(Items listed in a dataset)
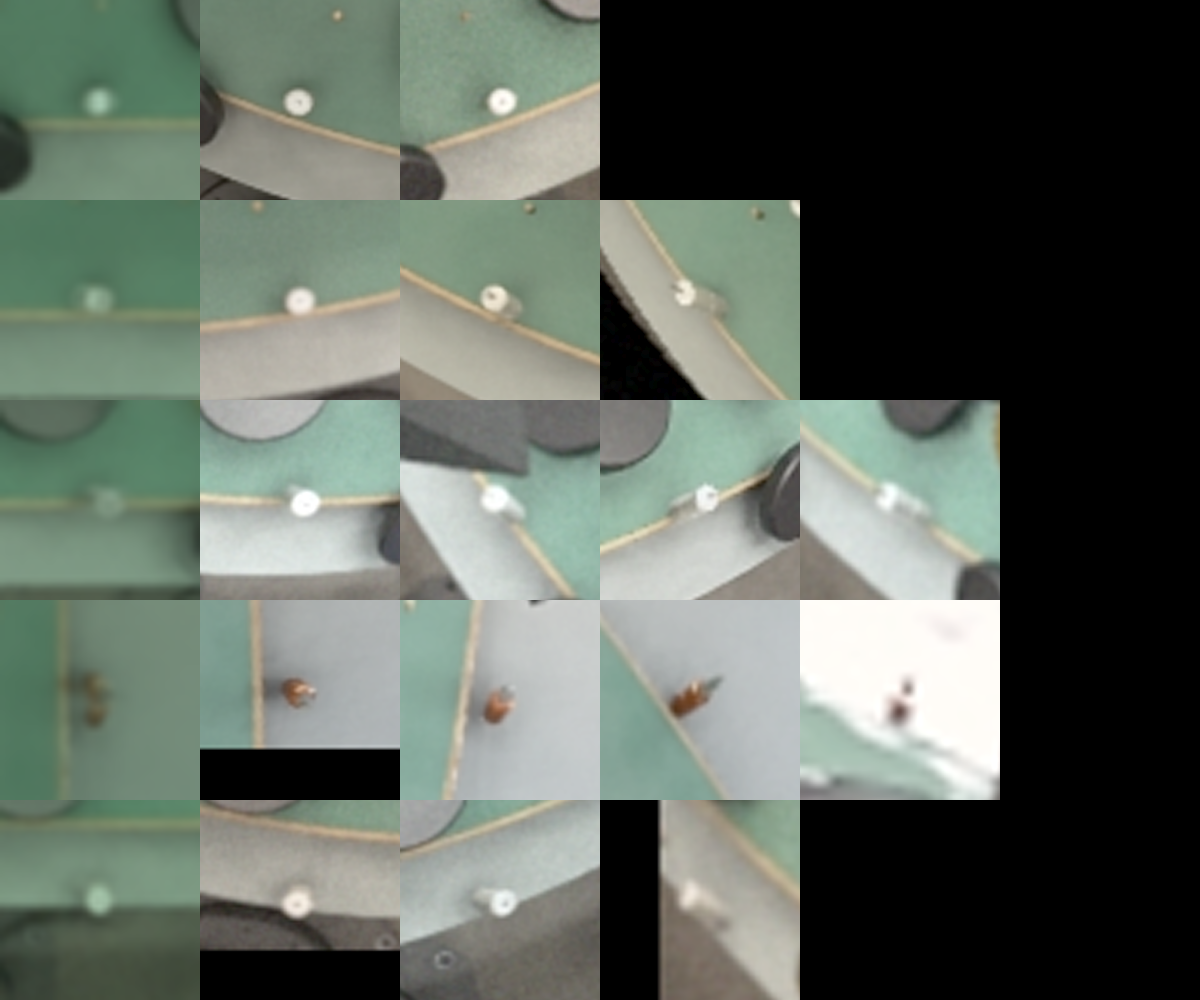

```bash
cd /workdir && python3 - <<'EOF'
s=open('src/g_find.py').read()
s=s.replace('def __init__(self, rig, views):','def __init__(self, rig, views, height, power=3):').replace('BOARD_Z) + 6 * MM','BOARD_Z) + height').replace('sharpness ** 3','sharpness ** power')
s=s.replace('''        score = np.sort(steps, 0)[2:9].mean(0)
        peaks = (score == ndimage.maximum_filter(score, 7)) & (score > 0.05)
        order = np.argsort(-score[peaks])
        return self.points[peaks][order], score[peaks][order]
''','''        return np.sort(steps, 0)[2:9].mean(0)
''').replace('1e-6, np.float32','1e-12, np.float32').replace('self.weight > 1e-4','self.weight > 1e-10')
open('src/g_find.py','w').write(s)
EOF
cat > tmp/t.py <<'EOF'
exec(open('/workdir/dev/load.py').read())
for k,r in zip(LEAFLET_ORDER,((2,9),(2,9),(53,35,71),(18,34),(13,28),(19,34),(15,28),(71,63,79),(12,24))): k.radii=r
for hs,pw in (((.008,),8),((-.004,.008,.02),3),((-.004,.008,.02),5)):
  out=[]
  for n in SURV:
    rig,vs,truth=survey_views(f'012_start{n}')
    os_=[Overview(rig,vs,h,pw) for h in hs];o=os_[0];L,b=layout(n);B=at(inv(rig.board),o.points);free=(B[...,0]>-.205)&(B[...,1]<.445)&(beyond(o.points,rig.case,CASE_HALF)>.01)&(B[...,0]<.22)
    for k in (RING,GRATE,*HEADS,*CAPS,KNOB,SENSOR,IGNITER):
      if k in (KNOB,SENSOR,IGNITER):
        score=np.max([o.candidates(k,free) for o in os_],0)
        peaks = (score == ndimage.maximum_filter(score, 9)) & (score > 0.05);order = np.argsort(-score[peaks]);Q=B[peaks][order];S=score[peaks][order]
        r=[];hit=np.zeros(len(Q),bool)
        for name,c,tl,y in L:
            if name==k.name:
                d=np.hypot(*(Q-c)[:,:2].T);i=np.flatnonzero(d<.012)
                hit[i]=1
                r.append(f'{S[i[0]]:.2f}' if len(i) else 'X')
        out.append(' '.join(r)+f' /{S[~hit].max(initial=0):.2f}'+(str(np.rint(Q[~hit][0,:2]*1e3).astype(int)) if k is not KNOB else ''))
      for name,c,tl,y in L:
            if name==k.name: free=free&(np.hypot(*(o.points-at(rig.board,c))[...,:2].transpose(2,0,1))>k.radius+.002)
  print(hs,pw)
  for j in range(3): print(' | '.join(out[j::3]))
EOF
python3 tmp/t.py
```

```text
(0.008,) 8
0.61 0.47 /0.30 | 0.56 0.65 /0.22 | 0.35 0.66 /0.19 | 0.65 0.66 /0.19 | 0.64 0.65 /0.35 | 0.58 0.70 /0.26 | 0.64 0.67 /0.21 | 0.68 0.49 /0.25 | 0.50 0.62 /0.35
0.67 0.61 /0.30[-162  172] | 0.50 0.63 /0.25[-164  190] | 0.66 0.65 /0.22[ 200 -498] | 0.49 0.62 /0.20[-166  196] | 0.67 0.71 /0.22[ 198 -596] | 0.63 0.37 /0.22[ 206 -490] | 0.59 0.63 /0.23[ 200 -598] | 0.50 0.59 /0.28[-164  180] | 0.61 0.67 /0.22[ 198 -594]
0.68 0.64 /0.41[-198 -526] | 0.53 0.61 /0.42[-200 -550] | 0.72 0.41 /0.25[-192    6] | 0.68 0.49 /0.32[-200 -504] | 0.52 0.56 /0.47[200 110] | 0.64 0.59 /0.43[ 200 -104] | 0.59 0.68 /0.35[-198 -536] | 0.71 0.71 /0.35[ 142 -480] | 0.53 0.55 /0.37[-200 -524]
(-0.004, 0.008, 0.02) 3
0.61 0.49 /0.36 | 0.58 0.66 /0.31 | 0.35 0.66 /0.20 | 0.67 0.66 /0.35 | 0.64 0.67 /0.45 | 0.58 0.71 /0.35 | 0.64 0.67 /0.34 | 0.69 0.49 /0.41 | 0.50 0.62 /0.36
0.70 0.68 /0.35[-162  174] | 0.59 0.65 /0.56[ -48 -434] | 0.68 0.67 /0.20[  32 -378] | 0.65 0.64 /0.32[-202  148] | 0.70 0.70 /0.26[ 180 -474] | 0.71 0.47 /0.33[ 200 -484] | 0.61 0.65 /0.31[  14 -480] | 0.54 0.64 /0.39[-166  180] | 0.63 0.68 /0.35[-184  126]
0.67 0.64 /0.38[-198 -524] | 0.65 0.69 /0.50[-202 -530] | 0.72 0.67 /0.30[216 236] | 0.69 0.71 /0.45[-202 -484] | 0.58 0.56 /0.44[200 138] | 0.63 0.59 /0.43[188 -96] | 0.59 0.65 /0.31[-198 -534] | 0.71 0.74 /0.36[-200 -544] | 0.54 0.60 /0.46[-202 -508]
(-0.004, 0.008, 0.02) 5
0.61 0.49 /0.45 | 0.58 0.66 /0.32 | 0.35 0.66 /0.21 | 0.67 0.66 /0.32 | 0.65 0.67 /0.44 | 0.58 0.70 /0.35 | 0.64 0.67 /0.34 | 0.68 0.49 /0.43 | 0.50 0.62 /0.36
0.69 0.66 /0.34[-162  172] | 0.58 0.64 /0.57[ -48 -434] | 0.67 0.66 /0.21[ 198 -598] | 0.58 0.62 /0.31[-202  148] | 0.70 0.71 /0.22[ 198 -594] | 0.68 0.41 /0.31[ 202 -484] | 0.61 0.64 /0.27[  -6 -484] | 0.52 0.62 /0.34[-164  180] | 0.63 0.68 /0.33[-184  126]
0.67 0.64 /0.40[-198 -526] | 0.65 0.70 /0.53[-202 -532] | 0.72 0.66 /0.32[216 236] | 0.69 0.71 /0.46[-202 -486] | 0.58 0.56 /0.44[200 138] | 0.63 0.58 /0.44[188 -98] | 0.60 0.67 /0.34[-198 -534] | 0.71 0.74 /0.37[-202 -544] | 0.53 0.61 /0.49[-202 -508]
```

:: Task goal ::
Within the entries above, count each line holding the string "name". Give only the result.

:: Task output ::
4